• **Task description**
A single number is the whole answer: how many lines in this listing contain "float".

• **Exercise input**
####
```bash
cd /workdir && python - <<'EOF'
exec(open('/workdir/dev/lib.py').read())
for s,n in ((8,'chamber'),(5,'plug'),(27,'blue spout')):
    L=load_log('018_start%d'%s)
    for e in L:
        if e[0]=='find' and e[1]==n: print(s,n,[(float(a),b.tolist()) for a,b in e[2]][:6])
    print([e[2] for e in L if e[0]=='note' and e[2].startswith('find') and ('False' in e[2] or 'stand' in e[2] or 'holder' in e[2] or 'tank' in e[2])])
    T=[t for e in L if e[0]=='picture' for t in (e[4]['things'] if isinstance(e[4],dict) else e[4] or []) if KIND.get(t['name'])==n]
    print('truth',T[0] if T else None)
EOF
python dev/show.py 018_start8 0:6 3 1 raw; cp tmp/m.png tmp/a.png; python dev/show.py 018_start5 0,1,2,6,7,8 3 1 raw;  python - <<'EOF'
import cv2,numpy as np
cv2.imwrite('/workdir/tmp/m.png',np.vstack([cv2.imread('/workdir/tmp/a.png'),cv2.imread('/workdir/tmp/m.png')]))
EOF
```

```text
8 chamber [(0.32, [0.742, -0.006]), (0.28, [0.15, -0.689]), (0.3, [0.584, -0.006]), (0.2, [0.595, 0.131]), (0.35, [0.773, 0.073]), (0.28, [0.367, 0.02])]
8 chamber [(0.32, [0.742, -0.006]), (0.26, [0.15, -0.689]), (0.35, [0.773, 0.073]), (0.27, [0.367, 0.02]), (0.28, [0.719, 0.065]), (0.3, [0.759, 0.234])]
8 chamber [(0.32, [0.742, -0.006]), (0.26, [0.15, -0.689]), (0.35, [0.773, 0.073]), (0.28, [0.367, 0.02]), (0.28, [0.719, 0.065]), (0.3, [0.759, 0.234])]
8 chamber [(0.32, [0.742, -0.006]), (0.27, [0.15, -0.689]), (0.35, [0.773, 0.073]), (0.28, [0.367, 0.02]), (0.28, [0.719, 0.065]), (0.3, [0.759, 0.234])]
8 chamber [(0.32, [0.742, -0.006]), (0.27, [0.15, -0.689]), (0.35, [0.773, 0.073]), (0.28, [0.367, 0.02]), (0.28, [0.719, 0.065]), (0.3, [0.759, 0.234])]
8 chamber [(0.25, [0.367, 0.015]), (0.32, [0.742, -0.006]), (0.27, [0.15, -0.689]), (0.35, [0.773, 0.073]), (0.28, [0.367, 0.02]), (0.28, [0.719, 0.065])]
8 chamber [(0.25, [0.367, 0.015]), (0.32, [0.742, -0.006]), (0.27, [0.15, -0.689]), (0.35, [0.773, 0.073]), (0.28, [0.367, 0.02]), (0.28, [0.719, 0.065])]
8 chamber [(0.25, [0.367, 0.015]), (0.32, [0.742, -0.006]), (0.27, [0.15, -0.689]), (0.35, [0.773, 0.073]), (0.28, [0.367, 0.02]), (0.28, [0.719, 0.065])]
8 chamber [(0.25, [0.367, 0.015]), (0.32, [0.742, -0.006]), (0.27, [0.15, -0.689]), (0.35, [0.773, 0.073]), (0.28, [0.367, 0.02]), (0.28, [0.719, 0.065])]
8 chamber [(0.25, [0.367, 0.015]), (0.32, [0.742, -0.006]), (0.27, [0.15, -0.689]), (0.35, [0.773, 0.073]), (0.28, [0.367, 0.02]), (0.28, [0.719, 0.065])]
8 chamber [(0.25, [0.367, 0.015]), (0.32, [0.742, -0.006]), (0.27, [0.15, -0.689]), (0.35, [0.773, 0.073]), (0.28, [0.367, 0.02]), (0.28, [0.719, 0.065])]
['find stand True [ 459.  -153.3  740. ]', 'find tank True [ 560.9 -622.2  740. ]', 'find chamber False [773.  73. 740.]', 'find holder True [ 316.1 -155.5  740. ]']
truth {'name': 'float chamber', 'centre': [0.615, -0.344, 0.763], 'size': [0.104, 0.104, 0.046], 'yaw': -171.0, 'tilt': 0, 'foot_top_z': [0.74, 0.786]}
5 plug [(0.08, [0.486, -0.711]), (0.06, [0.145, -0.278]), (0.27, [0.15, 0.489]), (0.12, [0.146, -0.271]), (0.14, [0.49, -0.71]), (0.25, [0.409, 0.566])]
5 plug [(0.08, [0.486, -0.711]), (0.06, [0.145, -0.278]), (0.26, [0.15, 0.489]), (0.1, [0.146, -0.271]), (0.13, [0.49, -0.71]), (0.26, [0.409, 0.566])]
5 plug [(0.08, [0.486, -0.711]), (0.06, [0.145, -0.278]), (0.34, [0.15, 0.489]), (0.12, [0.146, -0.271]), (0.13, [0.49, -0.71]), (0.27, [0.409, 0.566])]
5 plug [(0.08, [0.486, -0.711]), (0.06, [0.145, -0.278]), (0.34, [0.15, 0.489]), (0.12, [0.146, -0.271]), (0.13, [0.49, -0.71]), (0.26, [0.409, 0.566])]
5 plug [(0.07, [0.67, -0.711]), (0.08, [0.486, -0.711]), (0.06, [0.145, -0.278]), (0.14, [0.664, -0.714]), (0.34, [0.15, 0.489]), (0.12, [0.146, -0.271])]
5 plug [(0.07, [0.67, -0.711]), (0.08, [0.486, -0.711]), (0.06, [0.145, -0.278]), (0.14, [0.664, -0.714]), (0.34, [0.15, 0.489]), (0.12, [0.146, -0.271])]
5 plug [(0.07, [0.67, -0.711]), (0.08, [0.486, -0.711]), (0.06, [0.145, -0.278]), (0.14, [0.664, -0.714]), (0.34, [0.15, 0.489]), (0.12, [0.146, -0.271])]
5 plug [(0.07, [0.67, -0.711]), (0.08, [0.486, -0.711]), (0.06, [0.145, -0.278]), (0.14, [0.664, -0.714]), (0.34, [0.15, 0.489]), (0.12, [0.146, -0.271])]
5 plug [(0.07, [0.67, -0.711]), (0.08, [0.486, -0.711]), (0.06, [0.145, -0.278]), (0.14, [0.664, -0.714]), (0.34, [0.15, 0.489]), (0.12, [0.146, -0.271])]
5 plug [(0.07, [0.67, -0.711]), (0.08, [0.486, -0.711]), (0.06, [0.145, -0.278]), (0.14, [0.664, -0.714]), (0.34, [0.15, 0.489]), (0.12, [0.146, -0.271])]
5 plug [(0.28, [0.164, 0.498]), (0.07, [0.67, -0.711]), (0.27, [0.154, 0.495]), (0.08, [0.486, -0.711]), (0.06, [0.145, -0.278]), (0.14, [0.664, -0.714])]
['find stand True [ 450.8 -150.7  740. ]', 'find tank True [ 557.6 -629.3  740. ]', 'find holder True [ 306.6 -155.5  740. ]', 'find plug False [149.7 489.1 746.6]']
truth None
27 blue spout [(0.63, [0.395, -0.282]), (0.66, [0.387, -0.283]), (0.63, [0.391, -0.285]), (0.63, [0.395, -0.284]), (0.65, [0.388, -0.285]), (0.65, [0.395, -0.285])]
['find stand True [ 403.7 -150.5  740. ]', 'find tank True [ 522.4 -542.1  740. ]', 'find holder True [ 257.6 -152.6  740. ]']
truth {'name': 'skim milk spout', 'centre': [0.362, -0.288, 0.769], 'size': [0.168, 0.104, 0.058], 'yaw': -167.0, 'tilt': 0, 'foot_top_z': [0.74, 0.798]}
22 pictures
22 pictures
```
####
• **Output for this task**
2